S’expliquant sur cette nouvelle donne, il déclare devant une foule de pères de familles soulagés : « Dès que nous avons été informés de la situation qui prévalait à Mbour 4 extension, nous avons tenu à prendre langue avec les autorités concernées qui pouvaient prendre des initiatives et poser des actes concrets allant dans le sens de stabiliser, de calmer la situation et d’ouvrir des perspectives d’échanges, de dialogue pour permettre qu’il y ait des solutions durables. Nous avons obtenu des autorités la décision d’arrêter les démolitions, mais nous sommes aussi porteurs d’un message auprès des populations et c’est pourquoi nous avons prévu de rencontrer leurs représentants, pour aller au fond des choses. Il s’agit en définitive de voir comment trouver les bonnes perspectives et régler définitivement ce problème. Le Président leur avait promis une régularisation des parcelles où ils ont déjà construit leurs maisons et nous ferons tout pour que cette promesse soit tenue.»

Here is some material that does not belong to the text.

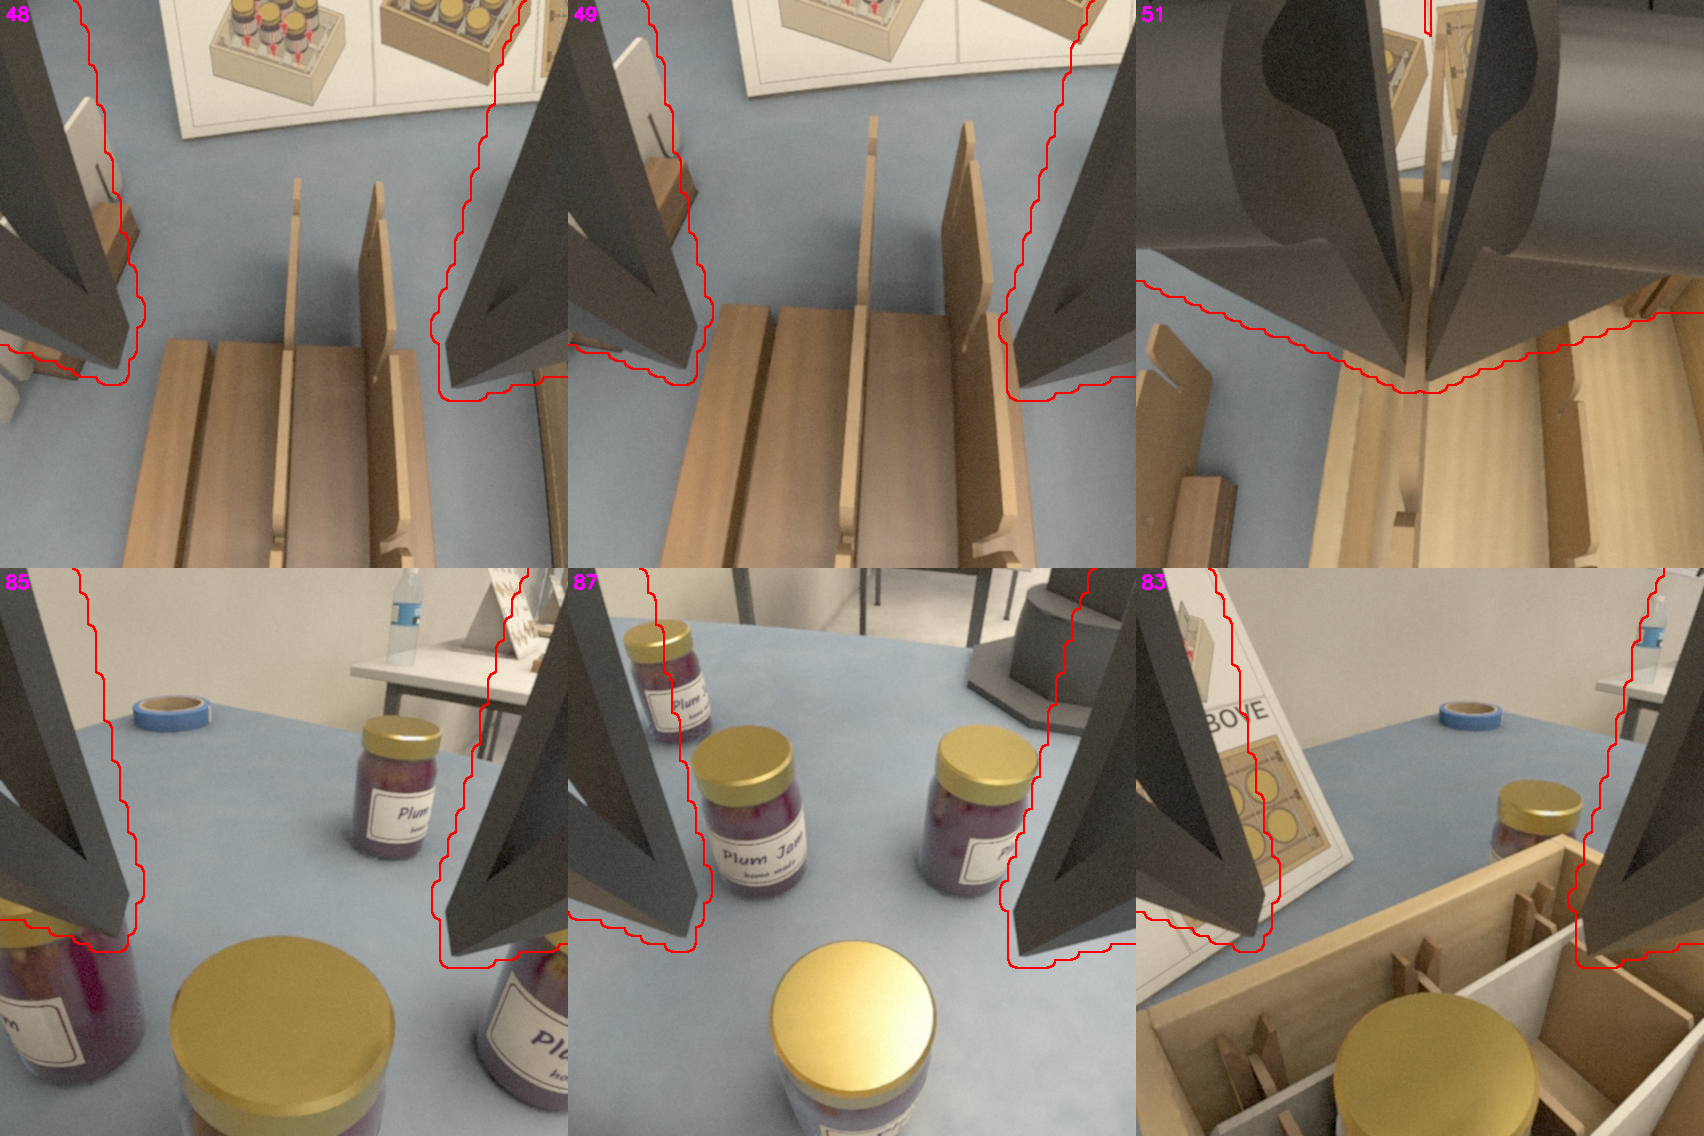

THIERNO BOCOUM PRESIDENT DU MOUVEMENT AGIR «CES PERES ET MERES DE FAMILLES NE MERITENT PAS UN TEL SORT, DEVANT LEUR PROGENITURE»
Thierno Bocoum Président du mouvement Alliance Générationnelle pour les Intérêts de la République (AGIR) est allé hier au chevet des impactés des opérations de démolitions au niveau du quartier Mbour 4 extension de Thiès. Selon lui, ces pères et mères de familles ne méritent pas un tel sort devant leurs progénitures. Il poursuit : « Cet acte est ignoble, inhumain et fait peur dans un Etat de droit et de démocratie. Il faut défendre la dignité humaine et cette facilité à détruire les biens d’autrui, à humilier des pères de familles en les mettant dans des situations de précarité est inadmissible, incompréhensible, surtout dans ce contexte de pandémie de COVID19. D’ailleurs, tout au début de la crise sanitaire, le président de la République avait pris une décision allant dans le sens d’éviter que les défaillants de paiement de location ne soient mis dehors. Aujourd’hui il ne s’agit de payer, il ne s’agit pas d’un contentieux entre locataires et bailleurs, mais de maisons habitées qui ont été détruites et les habitants mis en dehors ». « Le message à travers cette opération serait-il de faire comprendre aux Sénégalais que les promesses du chef de l’État n’engagent que ceux qui y croient ? s’est-il interrogé, avant d’ajouter qu’un État fort, c’est aussi un État qui fait du respect de la parole donnée un principe immuable et que la promesse du président de la République doit être respectée. Pour lui, des constructions dites irrégulières devaient être arrêtées dès le début et les sites sauvegardés et un État fort, ce n’est pas un État qui se plaît à détruire, à humilier, à rabaisser des pères et mères de familles.